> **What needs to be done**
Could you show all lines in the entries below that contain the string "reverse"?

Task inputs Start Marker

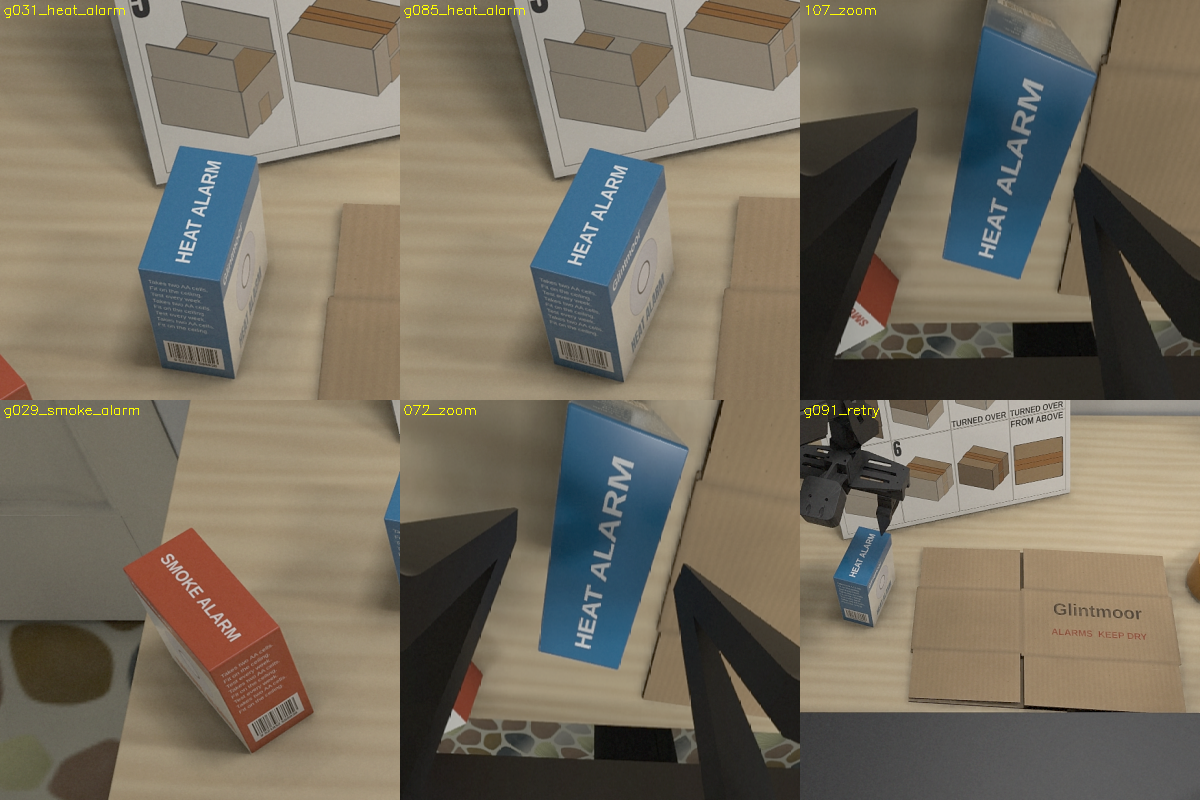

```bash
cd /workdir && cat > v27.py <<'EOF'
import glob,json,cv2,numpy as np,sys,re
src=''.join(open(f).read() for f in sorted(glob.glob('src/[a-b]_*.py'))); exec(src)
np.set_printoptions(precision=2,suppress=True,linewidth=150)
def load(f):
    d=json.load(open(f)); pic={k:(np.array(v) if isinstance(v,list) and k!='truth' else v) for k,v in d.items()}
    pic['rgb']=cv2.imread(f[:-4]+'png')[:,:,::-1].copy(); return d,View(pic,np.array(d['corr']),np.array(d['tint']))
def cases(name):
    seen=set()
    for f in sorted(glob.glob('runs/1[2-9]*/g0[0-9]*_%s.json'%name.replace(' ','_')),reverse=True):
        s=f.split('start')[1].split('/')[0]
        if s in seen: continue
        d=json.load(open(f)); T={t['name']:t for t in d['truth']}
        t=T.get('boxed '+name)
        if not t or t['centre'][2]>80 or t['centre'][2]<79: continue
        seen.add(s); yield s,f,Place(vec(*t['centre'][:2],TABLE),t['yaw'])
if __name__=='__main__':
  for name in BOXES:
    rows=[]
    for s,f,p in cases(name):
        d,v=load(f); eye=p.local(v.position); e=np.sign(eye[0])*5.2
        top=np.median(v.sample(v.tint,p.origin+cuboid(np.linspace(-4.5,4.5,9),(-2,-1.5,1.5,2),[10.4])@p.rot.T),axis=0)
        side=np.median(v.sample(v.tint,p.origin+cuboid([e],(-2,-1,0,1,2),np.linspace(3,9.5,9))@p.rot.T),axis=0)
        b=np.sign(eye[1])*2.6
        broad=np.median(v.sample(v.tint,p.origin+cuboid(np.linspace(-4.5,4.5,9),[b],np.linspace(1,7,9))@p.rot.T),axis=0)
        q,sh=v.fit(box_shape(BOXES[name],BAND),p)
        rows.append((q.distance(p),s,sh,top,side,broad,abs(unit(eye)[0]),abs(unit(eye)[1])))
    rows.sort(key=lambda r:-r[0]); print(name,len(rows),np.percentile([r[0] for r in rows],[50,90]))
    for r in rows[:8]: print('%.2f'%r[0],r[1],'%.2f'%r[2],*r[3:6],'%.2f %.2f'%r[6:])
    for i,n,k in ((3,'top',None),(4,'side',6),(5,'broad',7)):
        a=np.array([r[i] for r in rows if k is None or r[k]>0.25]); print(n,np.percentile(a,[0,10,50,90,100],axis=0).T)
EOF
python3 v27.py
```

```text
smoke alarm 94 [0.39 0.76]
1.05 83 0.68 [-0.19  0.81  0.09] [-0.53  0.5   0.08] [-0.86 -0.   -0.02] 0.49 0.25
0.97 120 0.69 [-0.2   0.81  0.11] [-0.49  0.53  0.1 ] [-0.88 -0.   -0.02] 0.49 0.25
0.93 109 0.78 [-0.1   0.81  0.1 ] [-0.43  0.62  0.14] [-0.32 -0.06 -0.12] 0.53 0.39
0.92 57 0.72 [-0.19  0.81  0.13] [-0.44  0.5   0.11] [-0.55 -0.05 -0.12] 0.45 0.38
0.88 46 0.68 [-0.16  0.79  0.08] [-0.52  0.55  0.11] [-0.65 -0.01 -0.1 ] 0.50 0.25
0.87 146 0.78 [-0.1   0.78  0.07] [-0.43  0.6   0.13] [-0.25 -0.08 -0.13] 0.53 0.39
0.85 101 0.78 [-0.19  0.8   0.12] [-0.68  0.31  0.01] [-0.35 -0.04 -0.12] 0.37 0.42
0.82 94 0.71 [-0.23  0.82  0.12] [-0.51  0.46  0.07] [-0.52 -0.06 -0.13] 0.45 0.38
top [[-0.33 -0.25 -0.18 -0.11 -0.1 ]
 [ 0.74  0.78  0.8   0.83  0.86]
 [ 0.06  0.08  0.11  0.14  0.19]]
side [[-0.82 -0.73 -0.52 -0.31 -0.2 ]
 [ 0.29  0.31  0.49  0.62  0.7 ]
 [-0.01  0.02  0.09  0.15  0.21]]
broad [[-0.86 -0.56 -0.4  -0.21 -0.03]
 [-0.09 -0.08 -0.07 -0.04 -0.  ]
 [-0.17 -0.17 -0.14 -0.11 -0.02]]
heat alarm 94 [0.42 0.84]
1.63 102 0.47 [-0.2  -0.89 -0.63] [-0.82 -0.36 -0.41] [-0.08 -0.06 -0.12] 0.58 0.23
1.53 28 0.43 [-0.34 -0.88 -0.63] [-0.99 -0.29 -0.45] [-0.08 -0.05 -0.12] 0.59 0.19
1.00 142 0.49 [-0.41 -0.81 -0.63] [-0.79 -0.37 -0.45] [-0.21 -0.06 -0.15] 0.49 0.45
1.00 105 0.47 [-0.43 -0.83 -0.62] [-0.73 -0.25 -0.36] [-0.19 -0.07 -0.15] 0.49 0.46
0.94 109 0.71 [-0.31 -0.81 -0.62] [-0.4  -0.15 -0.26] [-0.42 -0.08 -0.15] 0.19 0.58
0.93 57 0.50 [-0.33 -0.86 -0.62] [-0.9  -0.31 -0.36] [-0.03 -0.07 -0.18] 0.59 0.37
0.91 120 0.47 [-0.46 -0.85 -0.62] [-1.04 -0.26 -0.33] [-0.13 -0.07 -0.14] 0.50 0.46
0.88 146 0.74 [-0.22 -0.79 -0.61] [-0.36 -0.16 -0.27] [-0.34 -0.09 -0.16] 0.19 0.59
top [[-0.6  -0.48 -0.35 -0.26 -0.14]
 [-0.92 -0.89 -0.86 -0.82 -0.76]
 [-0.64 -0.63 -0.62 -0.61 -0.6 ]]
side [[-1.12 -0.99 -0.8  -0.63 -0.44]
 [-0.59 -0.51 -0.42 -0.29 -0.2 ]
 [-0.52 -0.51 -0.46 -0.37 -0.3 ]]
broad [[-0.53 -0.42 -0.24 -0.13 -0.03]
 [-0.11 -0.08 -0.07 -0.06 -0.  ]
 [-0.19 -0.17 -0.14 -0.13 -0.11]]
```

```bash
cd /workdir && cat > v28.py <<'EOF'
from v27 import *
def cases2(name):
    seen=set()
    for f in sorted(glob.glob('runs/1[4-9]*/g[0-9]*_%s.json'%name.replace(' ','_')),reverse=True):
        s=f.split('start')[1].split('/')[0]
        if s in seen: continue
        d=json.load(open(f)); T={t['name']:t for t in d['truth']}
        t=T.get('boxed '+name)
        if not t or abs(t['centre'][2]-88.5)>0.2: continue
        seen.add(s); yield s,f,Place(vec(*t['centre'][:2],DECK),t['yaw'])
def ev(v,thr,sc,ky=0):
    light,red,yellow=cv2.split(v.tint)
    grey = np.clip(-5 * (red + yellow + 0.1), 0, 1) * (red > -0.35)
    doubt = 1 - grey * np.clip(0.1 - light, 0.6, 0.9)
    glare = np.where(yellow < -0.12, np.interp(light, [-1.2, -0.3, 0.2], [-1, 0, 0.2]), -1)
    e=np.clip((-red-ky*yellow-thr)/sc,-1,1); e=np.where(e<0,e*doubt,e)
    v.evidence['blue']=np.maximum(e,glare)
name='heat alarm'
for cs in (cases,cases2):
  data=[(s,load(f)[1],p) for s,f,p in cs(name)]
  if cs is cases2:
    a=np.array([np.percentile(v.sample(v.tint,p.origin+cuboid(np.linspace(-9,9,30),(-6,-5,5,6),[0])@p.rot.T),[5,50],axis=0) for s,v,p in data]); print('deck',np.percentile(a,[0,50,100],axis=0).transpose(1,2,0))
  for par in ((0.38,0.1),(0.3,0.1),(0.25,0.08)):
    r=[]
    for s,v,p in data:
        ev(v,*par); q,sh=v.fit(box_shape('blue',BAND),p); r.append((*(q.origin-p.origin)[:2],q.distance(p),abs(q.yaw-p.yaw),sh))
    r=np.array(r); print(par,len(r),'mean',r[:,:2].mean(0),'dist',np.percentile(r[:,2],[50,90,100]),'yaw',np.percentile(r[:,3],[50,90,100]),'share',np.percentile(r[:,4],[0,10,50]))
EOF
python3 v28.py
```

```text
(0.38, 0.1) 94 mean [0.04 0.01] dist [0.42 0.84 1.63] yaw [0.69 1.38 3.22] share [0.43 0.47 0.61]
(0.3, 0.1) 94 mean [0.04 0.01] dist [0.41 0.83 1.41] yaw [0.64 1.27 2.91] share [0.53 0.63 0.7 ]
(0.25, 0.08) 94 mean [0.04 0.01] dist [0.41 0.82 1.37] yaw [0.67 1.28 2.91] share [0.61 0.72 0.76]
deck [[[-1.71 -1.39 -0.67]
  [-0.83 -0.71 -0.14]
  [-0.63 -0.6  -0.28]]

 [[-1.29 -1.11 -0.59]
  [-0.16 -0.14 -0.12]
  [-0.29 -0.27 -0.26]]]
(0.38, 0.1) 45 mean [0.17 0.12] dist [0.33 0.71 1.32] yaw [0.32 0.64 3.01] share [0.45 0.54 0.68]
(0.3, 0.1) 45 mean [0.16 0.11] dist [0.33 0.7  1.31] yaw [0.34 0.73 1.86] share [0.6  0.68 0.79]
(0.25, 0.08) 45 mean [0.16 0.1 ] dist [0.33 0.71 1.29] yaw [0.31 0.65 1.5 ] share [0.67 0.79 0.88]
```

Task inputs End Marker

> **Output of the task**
    for f in sorted(glob.glob('runs/1[2-9]*/g0[0-9]*_%s.json'%name.replace(' ','_')),reverse=True):
    for f in sorted(glob.glob('runs/1[4-9]*/g[0-9]*_%s.json'%name.replace(' ','_')),reverse=True):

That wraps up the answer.